5. Bootstrap Files Are Wiring, Not Pipeline

Universal pattern (any framework):

  • main.py, app.py, server.py β€” Python web apps (FastAPI, Flask, Django)
  • index.js, server.js β€” Node.js apps (Express, Fastify)
  • main.go β€” Go apps
  • main.rs β€” Rust apps (Actix, Axum)
  • Application.java β€” Spring Boot

These files wire together all features/routers/services. They import everything.
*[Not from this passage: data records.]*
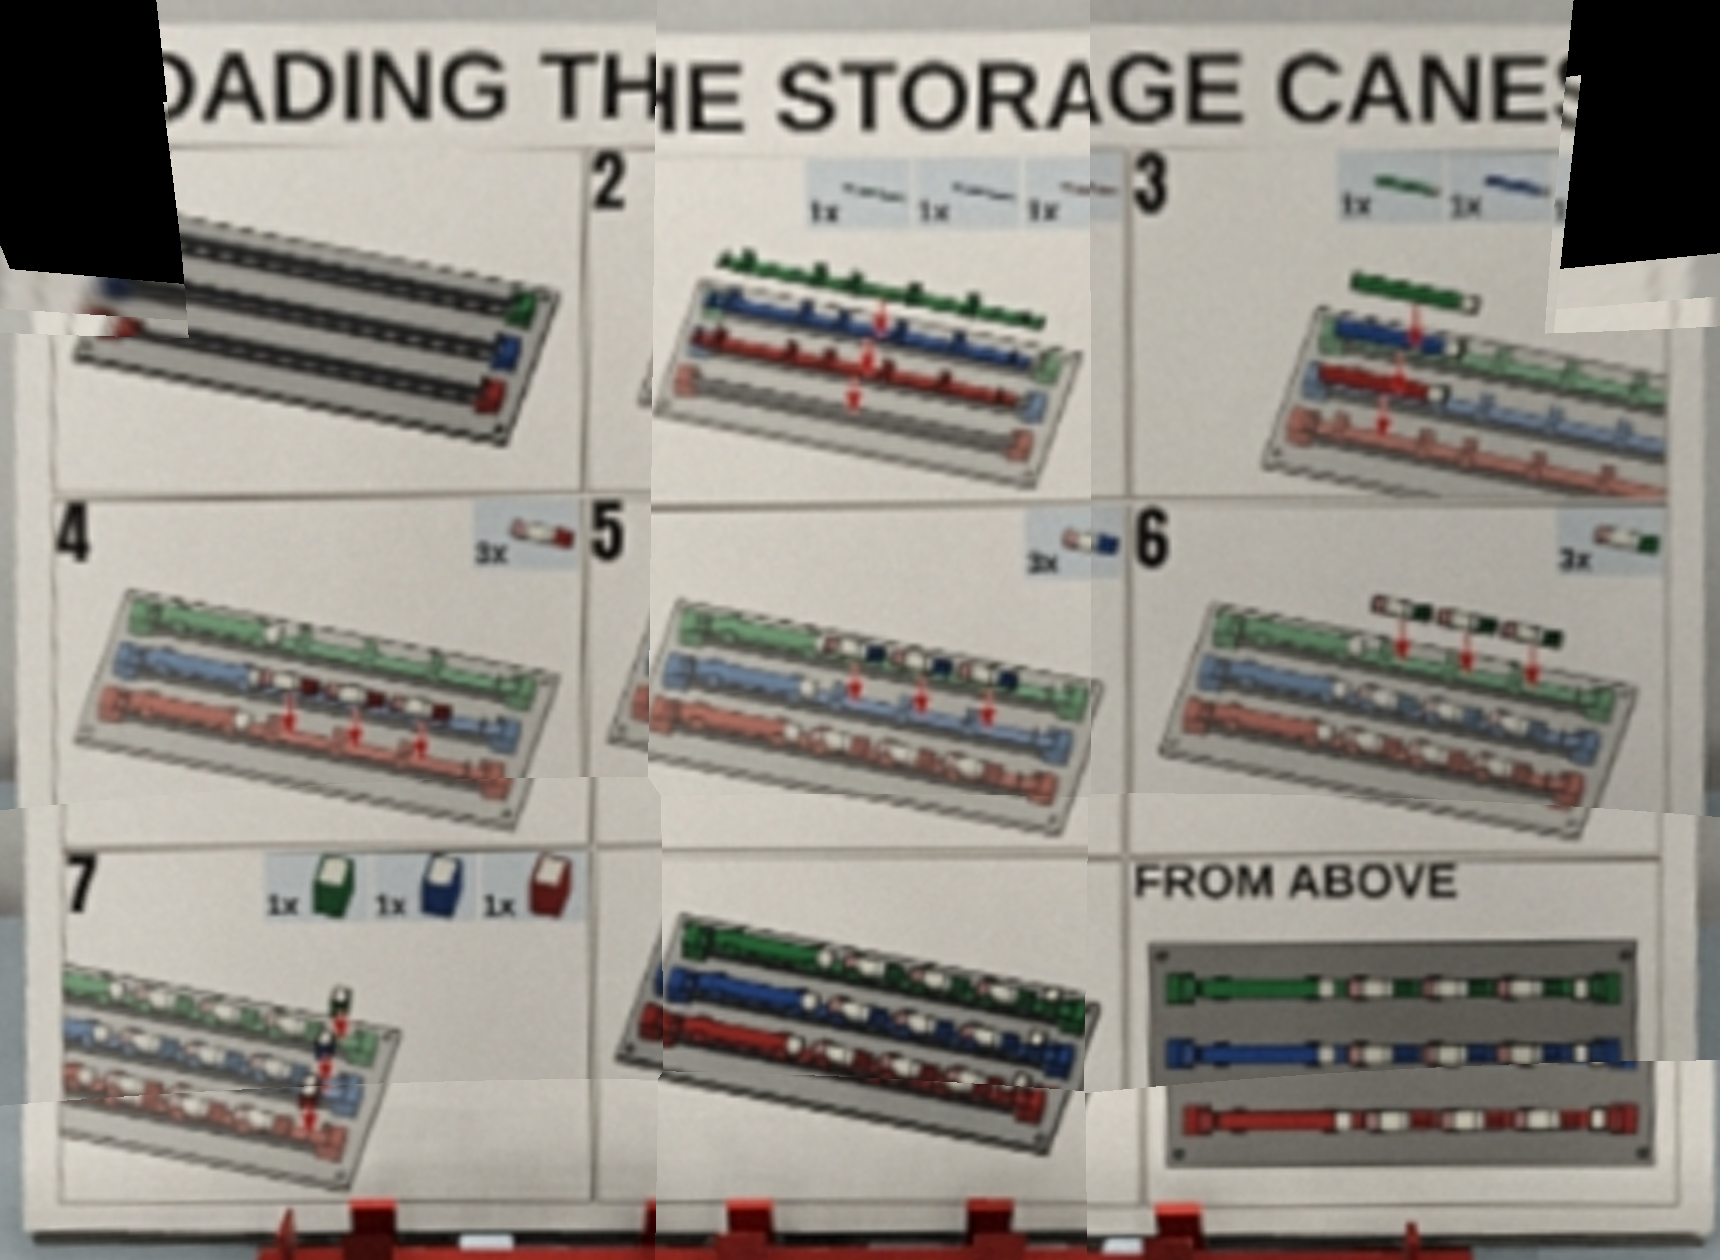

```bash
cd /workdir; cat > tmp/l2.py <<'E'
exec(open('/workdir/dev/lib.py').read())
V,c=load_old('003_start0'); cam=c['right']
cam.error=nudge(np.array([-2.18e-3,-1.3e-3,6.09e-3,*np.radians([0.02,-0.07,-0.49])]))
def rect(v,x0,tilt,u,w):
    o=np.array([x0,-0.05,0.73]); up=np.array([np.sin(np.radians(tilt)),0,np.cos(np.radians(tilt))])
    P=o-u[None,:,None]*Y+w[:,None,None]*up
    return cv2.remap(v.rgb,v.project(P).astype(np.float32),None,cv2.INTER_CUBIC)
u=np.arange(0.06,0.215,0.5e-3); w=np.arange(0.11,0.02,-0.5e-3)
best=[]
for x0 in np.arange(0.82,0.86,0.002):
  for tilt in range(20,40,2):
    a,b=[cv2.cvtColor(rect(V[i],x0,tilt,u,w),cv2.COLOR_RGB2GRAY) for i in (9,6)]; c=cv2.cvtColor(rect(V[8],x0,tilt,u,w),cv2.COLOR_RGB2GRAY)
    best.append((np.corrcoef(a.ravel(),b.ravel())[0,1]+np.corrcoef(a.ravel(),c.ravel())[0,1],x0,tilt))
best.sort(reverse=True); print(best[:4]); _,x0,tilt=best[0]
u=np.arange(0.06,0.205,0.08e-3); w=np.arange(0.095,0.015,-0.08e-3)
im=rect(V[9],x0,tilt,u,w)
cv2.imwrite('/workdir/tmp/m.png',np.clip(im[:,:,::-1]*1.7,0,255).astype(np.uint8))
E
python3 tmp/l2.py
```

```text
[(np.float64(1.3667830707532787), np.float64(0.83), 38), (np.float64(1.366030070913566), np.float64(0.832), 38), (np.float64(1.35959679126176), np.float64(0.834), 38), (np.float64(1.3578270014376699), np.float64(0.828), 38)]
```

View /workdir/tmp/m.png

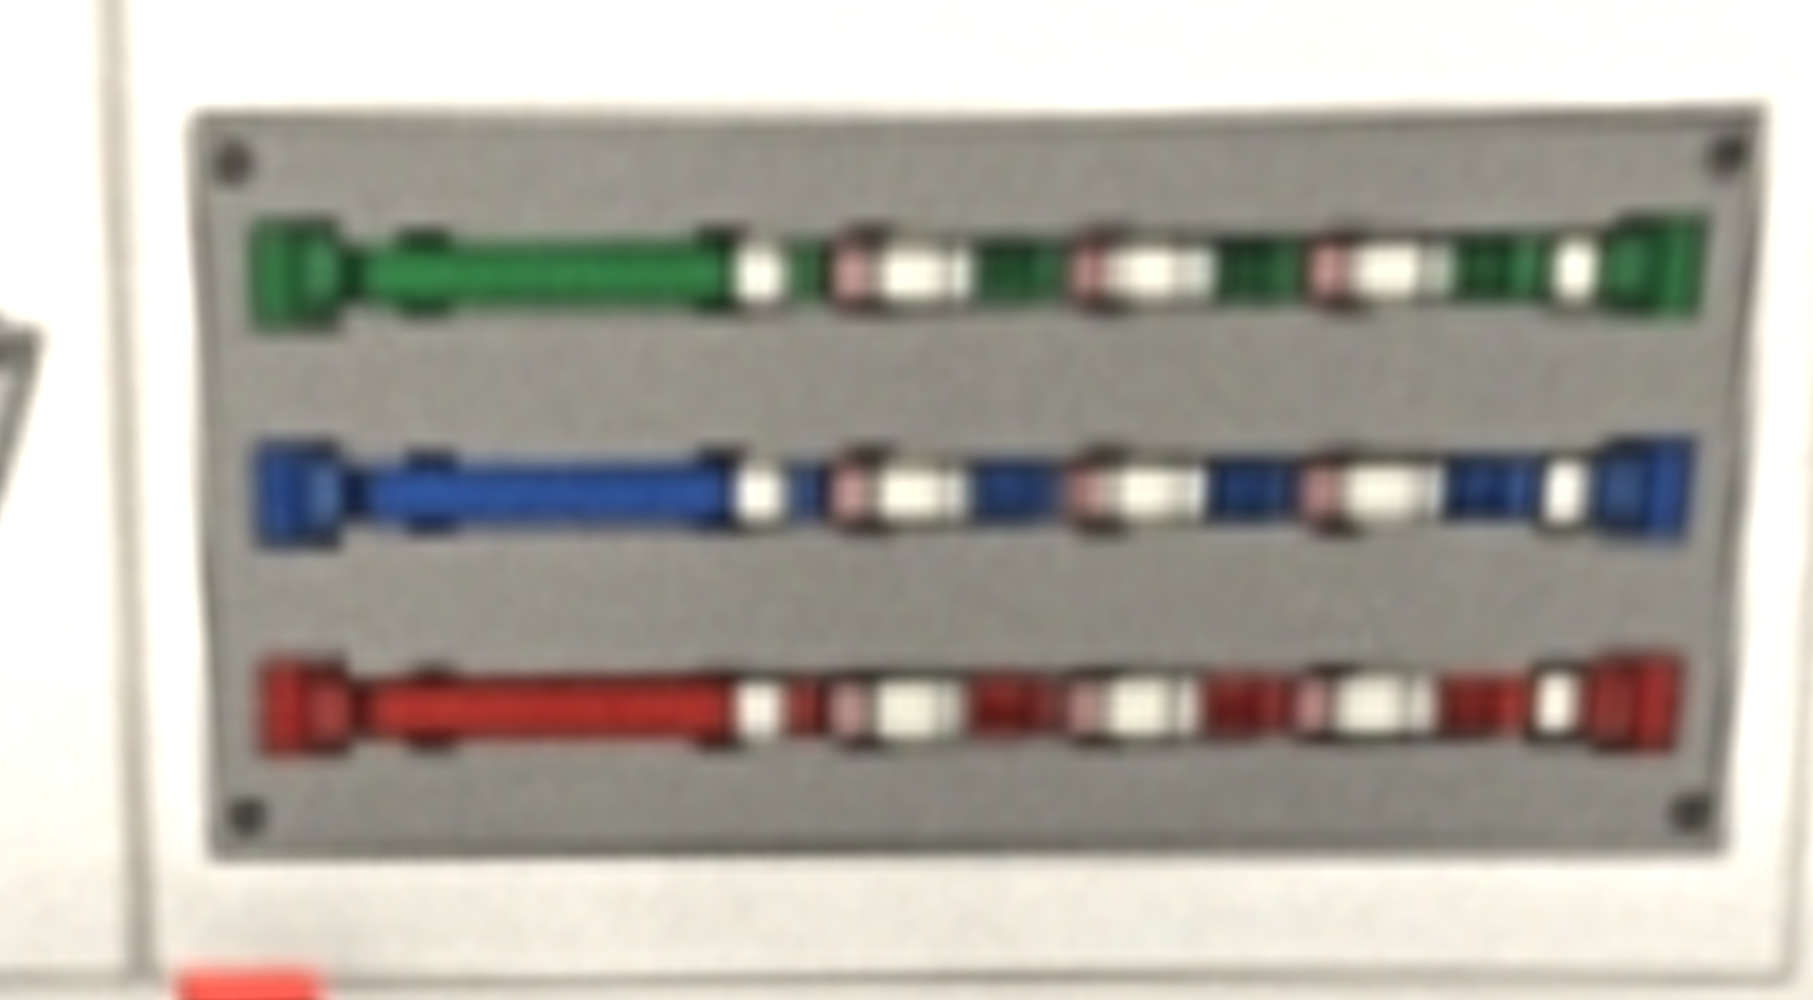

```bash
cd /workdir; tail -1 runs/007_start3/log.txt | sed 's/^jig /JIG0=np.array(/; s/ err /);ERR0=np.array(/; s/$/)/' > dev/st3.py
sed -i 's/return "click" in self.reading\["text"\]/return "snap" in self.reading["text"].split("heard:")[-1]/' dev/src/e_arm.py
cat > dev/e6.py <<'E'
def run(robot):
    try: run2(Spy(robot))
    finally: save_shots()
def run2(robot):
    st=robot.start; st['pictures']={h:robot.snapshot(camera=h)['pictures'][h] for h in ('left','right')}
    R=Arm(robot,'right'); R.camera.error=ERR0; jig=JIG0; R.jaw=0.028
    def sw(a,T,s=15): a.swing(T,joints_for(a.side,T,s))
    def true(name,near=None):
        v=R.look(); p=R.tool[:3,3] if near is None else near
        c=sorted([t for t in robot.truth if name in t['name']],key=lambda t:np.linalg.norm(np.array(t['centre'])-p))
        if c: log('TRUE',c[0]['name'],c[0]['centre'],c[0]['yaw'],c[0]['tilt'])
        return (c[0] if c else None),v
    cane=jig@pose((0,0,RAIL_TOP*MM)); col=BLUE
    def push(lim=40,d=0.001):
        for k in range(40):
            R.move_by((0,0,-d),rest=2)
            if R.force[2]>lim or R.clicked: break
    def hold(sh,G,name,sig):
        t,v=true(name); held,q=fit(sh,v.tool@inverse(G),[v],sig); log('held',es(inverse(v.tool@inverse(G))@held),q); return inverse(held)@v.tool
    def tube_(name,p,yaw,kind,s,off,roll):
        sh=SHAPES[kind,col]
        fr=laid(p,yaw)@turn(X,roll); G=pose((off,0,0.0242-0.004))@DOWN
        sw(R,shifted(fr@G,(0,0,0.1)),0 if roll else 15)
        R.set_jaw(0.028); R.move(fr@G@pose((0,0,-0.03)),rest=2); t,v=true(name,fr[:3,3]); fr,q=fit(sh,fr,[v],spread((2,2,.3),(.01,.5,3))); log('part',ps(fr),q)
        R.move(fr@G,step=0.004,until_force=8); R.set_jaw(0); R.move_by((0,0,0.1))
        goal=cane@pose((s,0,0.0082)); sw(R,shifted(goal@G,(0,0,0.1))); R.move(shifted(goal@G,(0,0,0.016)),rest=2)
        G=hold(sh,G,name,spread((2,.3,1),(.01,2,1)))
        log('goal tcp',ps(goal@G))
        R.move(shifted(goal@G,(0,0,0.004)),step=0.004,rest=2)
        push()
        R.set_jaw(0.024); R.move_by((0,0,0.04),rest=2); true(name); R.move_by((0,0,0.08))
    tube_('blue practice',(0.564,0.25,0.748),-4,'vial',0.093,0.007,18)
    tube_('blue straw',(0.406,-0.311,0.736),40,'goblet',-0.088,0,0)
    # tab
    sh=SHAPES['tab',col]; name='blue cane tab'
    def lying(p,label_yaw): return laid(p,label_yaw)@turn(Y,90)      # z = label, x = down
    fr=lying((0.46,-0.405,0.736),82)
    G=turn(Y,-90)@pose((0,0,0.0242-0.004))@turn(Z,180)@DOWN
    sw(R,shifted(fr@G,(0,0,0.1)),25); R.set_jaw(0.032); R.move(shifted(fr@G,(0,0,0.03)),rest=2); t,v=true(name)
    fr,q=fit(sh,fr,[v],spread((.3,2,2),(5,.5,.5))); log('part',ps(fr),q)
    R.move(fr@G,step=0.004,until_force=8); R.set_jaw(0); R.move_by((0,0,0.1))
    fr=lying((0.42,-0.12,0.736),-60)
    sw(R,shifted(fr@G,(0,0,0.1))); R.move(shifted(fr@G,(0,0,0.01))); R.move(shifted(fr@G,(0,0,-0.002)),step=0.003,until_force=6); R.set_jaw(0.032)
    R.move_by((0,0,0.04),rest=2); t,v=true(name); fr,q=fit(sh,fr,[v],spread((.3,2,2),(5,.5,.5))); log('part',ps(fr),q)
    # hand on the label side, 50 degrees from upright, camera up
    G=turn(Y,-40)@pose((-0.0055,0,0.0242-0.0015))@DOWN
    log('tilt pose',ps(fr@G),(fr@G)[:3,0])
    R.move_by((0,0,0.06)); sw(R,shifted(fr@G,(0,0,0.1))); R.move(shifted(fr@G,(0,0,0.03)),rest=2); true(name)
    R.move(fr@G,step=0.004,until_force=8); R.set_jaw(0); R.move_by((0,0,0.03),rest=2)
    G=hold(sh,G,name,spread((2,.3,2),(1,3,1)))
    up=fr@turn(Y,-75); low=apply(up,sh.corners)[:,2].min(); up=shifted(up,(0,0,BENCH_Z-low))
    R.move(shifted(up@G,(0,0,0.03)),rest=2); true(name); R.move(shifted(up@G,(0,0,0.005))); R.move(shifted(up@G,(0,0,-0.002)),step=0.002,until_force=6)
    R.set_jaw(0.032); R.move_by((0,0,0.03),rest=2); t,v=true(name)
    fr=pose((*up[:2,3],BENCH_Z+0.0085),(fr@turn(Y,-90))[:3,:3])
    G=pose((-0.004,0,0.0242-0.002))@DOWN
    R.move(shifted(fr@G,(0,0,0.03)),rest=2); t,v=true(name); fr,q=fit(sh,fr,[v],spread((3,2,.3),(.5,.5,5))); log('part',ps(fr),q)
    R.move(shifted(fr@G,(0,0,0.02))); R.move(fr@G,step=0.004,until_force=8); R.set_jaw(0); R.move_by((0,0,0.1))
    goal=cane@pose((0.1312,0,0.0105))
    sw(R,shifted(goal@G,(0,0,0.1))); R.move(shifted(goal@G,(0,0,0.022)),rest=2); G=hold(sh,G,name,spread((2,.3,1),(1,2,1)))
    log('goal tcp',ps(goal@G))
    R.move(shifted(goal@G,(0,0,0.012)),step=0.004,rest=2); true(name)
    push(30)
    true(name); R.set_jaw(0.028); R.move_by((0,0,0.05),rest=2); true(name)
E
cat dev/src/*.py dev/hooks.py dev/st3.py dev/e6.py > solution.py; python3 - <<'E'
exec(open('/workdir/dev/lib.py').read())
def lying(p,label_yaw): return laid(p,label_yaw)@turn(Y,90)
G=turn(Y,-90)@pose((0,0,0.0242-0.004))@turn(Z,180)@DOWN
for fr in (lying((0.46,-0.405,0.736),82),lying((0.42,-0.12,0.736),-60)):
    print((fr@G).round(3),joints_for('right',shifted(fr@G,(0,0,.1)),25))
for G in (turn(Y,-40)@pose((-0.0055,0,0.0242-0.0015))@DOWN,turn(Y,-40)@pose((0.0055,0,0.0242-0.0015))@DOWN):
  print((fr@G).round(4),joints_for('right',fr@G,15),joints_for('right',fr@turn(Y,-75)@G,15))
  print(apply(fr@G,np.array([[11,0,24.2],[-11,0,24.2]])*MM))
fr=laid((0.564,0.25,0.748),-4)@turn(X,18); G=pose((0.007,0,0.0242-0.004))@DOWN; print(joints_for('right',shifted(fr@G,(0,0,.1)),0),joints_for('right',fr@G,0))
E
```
Their import graph tells you "all features exist" β€” not which ones are the core pipeline.

Fix applied: Removed bootstrap filenames from _ENTRY_NAMES. Phase 1 now gets module chunks from service/library files that actually DO the work.


6. What /init's "Note what you could NOT figure out" means for tours

The /init prompt says: "Note what you could NOT figure out from code alone β€” these become interview questions."

This is already implemented in Phase 2 (_phase_investigate) via the gaps field:

"GAPS: What important design rationale CANNOT be determined from this code alone?"

The ask field on each concept card also embodies this: it surfaces the question a new engineer MUST understand to work with this component, often something not visible in the code.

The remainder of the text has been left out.